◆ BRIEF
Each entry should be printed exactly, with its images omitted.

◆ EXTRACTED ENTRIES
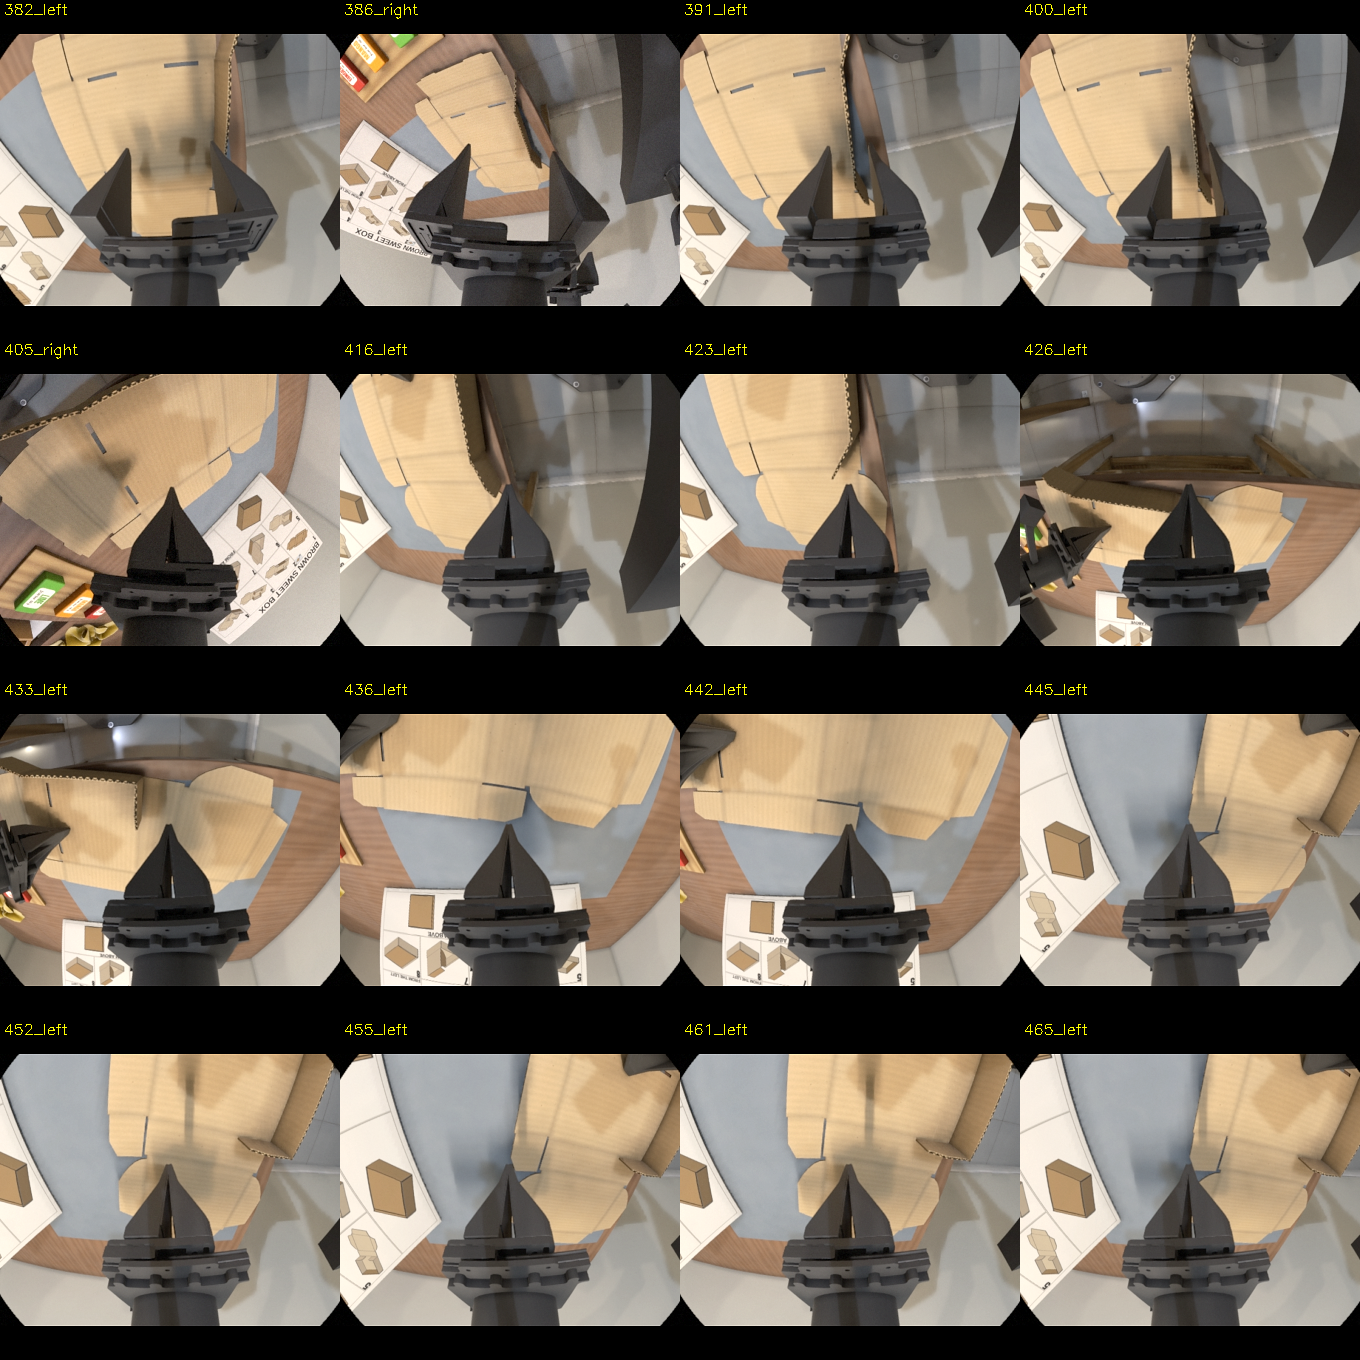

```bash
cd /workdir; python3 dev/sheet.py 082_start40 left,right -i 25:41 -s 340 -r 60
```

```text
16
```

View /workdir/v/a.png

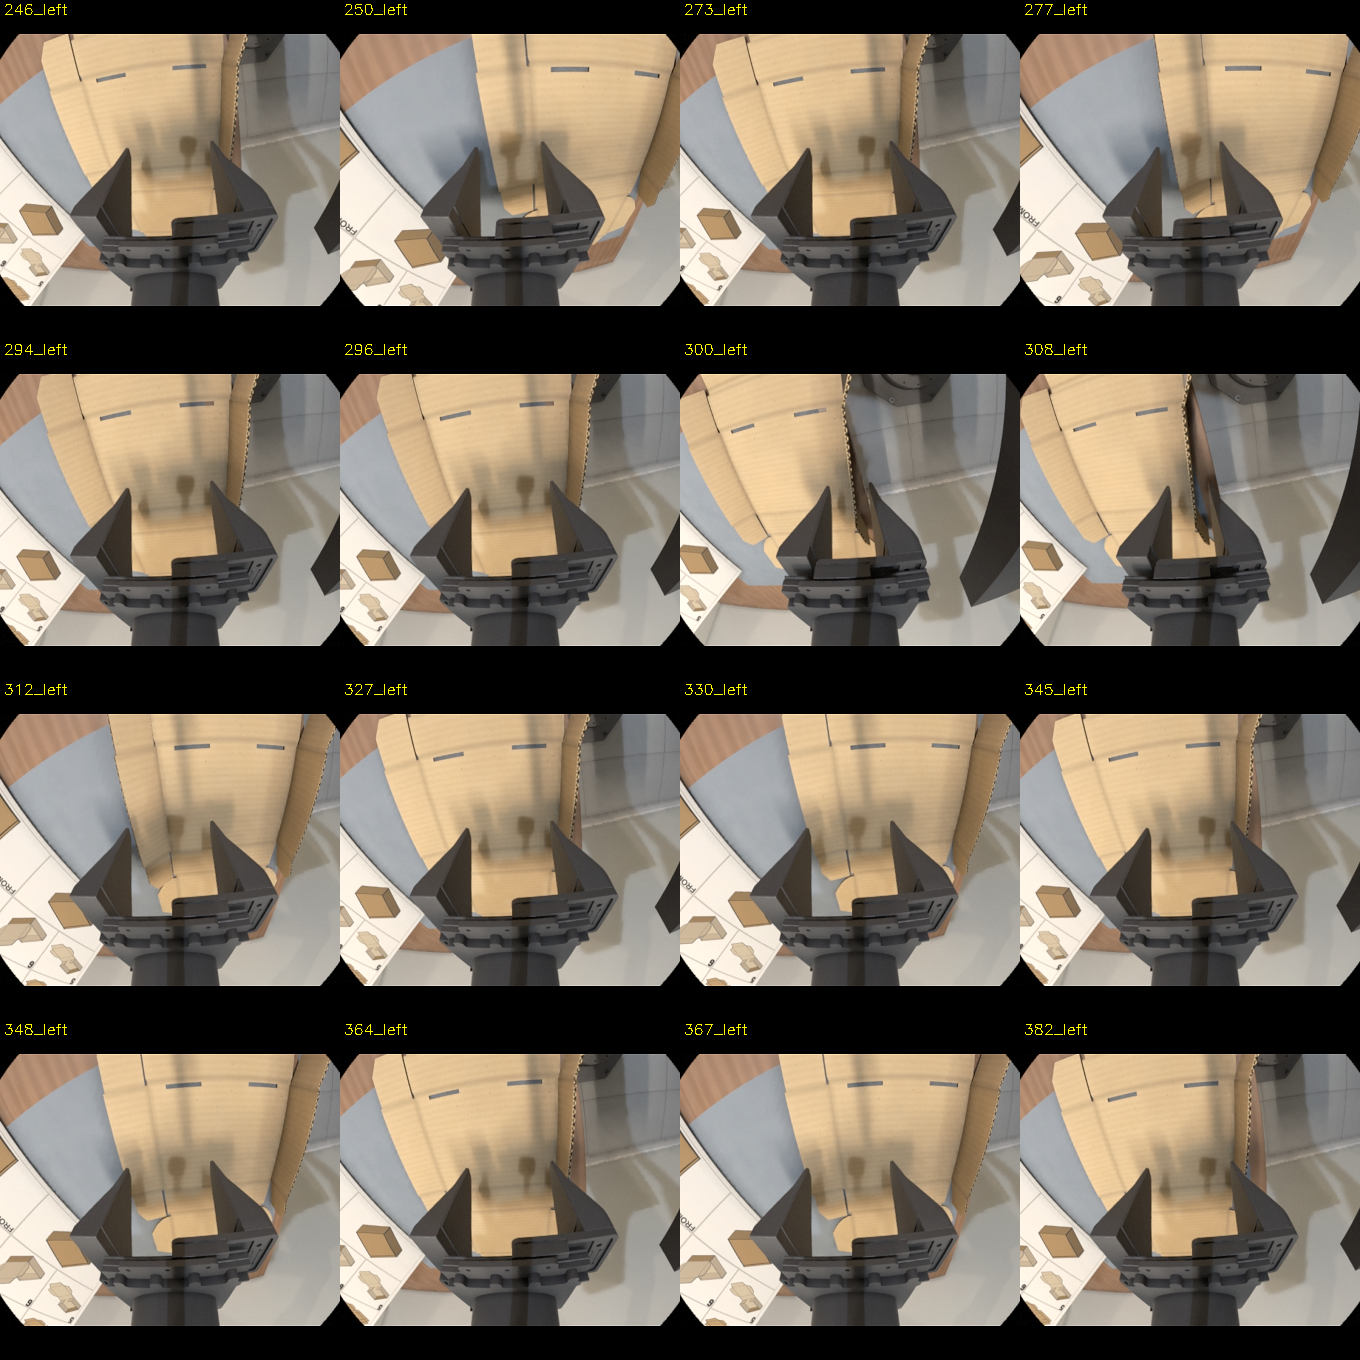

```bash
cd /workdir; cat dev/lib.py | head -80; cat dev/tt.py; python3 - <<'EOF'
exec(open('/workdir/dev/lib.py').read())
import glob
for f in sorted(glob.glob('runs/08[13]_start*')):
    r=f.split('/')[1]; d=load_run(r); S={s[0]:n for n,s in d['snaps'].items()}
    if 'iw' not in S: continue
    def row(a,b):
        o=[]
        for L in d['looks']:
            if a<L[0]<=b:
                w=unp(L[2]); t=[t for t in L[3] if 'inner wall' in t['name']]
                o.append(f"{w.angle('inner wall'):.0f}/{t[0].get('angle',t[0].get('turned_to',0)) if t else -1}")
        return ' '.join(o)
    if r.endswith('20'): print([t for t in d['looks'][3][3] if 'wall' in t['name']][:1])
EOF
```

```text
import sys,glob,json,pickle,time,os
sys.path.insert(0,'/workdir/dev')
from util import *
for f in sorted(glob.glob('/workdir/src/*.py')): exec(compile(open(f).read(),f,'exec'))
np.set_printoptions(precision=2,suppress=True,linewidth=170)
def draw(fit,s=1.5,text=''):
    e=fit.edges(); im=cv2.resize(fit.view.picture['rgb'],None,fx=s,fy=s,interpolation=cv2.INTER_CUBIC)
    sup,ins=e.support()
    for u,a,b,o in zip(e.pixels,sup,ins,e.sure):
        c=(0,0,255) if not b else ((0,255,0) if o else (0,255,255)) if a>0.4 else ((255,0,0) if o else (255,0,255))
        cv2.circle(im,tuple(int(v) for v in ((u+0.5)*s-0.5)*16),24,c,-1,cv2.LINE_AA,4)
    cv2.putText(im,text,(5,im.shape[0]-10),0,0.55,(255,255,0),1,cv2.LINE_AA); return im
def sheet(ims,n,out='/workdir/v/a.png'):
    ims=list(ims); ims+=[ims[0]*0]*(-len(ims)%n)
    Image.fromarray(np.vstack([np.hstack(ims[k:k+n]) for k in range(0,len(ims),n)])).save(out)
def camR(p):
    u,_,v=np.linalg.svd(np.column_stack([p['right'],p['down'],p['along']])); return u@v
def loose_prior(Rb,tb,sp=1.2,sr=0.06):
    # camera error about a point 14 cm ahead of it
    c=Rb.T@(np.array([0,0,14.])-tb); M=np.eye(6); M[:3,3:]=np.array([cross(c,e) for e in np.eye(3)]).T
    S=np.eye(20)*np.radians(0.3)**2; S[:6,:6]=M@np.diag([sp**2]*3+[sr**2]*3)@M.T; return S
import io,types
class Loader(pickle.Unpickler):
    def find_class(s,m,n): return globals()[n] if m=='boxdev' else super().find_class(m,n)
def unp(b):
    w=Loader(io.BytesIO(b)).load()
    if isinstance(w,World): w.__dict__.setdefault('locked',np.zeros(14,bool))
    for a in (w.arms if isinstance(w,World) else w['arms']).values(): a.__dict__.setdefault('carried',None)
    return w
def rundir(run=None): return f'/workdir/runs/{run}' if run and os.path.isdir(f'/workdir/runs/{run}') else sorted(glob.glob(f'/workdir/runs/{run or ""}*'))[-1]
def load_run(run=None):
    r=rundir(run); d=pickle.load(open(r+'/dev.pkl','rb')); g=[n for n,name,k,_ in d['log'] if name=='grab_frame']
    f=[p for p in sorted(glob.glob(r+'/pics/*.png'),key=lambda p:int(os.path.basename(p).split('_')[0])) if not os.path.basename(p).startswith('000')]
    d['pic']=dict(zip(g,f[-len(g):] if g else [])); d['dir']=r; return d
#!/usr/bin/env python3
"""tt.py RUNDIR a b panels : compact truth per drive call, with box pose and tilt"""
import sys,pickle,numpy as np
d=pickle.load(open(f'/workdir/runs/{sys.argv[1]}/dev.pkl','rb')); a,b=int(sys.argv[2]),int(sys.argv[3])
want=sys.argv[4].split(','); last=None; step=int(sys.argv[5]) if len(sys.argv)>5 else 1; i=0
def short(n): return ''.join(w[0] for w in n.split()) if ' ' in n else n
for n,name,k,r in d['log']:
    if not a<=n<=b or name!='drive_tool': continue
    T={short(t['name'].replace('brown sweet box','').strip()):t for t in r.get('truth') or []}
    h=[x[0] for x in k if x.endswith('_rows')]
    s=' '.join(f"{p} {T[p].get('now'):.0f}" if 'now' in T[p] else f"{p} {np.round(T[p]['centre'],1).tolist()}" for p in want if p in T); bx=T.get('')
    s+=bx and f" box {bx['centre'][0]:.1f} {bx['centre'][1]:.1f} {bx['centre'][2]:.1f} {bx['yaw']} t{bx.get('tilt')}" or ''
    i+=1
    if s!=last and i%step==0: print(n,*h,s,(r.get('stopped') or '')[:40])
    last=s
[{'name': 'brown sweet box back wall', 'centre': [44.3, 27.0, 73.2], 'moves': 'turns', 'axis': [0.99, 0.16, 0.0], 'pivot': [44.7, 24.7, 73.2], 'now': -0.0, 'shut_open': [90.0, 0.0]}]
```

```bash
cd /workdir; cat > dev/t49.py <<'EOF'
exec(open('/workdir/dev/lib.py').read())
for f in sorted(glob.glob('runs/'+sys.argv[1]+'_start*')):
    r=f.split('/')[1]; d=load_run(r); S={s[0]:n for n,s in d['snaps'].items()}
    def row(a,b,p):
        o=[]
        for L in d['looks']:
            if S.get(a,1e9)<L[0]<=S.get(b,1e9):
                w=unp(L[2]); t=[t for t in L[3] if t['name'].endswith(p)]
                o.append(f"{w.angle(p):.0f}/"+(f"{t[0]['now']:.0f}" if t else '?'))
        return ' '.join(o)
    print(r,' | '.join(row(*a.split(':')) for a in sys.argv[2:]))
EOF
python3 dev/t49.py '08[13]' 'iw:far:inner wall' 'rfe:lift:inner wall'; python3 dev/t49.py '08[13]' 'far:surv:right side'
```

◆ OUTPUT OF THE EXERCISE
```bash
cd /workdir; python3 dev/sheet.py 082_start40 left,right -i 25:41 -s 340 -r 60
```

```text
16
```

View /workdir/v/a.png


```bash
cd /workdir; cat dev/lib.py | head -80; cat dev/tt.py; python3 - <<'EOF'
exec(open('/workdir/dev/lib.py').read())
import glob
for f in sorted(glob.glob('runs/08[13]_start*')):
    r=f.split('/')[1]; d=load_run(r); S={s[0]:n for n,s in d['snaps'].items()}
    if 'iw' not in S: continue
    def row(a,b):
        o=[]
        for L in d['looks']:
            if a<L[0]<=b:
                w=unp(L[2]); t=[t for t in L[3] if 'inner wall' in t['name']]
                o.append(f"{w.angle('inner wall'):.0f}/{t[0].get('angle',t[0].get('turned_to',0)) if t else -1}")
        return ' '.join(o)
    if r.endswith('20'): print([t for t in d['looks'][3][3] if 'wall' in t['name']][:1])
EOF
```

```text
import sys,glob,json,pickle,time,os
sys.path.insert(0,'/workdir/dev')
from util import *
for f in sorted(glob.glob('/workdir/src/*.py')): exec(compile(open(f).read(),f,'exec'))
np.set_printoptions(precision=2,suppress=True,linewidth=170)
def draw(fit,s=1.5,text=''):
    e=fit.edges(); im=cv2.resize(fit.view.picture['rgb'],None,fx=s,fy=s,interpolation=cv2.INTER_CUBIC)
    sup,ins=e.support()
    for u,a,b,o in zip(e.pixels,sup,ins,e.sure):
        c=(0,0,255) if not b else ((0,255,0) if o else (0,255,255)) if a>0.4 else ((255,0,0) if o else (255,0,255))
        cv2.circle(im,tuple(int(v) for v in ((u+0.5)*s-0.5)*16),24,c,-1,cv2.LINE_AA,4)
    cv2.putText(im,text,(5,im.shape[0]-10),0,0.55,(255,255,0),1,cv2.LINE_AA); return im
def sheet(ims,n,out='/workdir/v/a.png'):
    ims=list(ims); ims+=[ims[0]*0]*(-len(ims)%n)
    Image.fromarray(np.vstack([np.hstack(ims[k:k+n]) for k in range(0,len(ims),n)])).save(out)
def camR(p):
    u,_,v=np.linalg.svd(np.column_stack([p['right'],p['down'],p['along']])); return u@v
def loose_prior(Rb,tb,sp=1.2,sr=0.06):
    # camera error about a point 14 cm ahead of it
    c=Rb.T@(np.array([0,0,14.])-tb); M=np.eye(6); M[:3,3:]=np.array([cross(c,e) for e in np.eye(3)]).T
    S=np.eye(20)*np.radians(0.3)**2; S[:6,:6]=M@np.diag([sp**2]*3+[sr**2]*3)@M.T; return S
import io,types
class Loader(pickle.Unpickler):
    def find_class(s,m,n): return globals()[n] if m=='boxdev' else super().find_class(m,n)
def unp(b):
    w=Loader(io.BytesIO(b)).load()
    if isinstance(w,World): w.__dict__.setdefault('locked',np.zeros(14,bool))
    for a in (w.arms if isinstance(w,World) else w['arms']).values(): a.__dict__.setdefault('carried',None)
    return w
def rundir(run=None): return f'/workdir/runs/{run}' if run and os.path.isdir(f'/workdir/runs/{run}') else sorted(glob.glob(f'/workdir/runs/{run or ""}*'))[-1]
def load_run(run=None):
    r=rundir(run); d=pickle.load(open(r+'/dev.pkl','rb')); g=[n for n,name,k,_ in d['log'] if name=='grab_frame']
    f=[p for p in sorted(glob.glob(r+'/pics/*.png'),key=lambda p:int(os.path.basename(p).split('_')[0])) if not os.path.basename(p).startswith('000')]
    d['pic']=dict(zip(g,f[-len(g):] if g else [])); d['dir']=r; return d
#!/usr/bin/env python3
"""tt.py RUNDIR a b panels : compact truth per drive call, with box pose and tilt"""
import sys,pickle,numpy as np
d=pickle.load(open(f'/workdir/runs/{sys.argv[1]}/dev.pkl','rb')); a,b=int(sys.argv[2]),int(sys.argv[3])
want=sys.argv[4].split(','); last=None; step=int(sys.argv[5]) if len(sys.argv)>5 else 1; i=0
def short(n): return ''.join(w[0] for w in n.split()) if ' ' in n else n
for n,name,k,r in d['log']:
    if not a<=n<=b or name!='drive_tool': continue
    T={short(t['name'].replace('brown sweet box','').strip()):t for t in r.get('truth') or []}
    h=[x[0] for x in k if x.endswith('_rows')]
    s=' '.join(f"{p} {T[p].get('now'):.0f}" if 'now' in T[p] else f"{p} {np.round(T[p]['centre'],1).tolist()}" for p in want if p in T); bx=T.get('')
    s+=bx and f" box {bx['centre'][0]:.1f} {bx['centre'][1]:.1f} {bx['centre'][2]:.1f} {bx['yaw']} t{bx.get('tilt')}" or ''
    i+=1
    if s!=last and i%step==0: print(n,*h,s,(r.get('stopped') or '')[:40])
    last=s
[{'name': 'brown sweet box back wall', 'centre': [44.3, 27.0, 73.2], 'moves': 'turns', 'axis': [0.99, 0.16, 0.0], 'pivot': [44.7, 24.7, 73.2], 'now': -0.0, 'shut_open': [90.0, 0.0]}]
```

```bash
cd /workdir; cat > dev/t49.py <<'EOF'
exec(open('/workdir/dev/lib.py').read())
for f in sorted(glob.glob('runs/'+sys.argv[1]+'_start*')):
    r=f.split('/')[1]; d=load_run(r); S={s[0]:n for n,s in d['snaps'].items()}
    def row(a,b,p):
        o=[]
        for L in d['looks']:
            if S.get(a,1e9)<L[0]<=S.get(b,1e9):
                w=unp(L[2]); t=[t for t in L[3] if t['name'].endswith(p)]
                o.append(f"{w.angle(p):.0f}/"+(f"{t[0]['now']:.0f}" if t else '?'))
        return ' '.join(o)
    print(r,' | '.join(row(*a.split(':')) for a in sys.argv[2:]))
EOF
python3 dev/t49.py '08[13]' 'iw:far:inner wall' 'rfe:lift:inner wall'; python3 dev/t49.py '08[13]' 'far:surv:right side'
```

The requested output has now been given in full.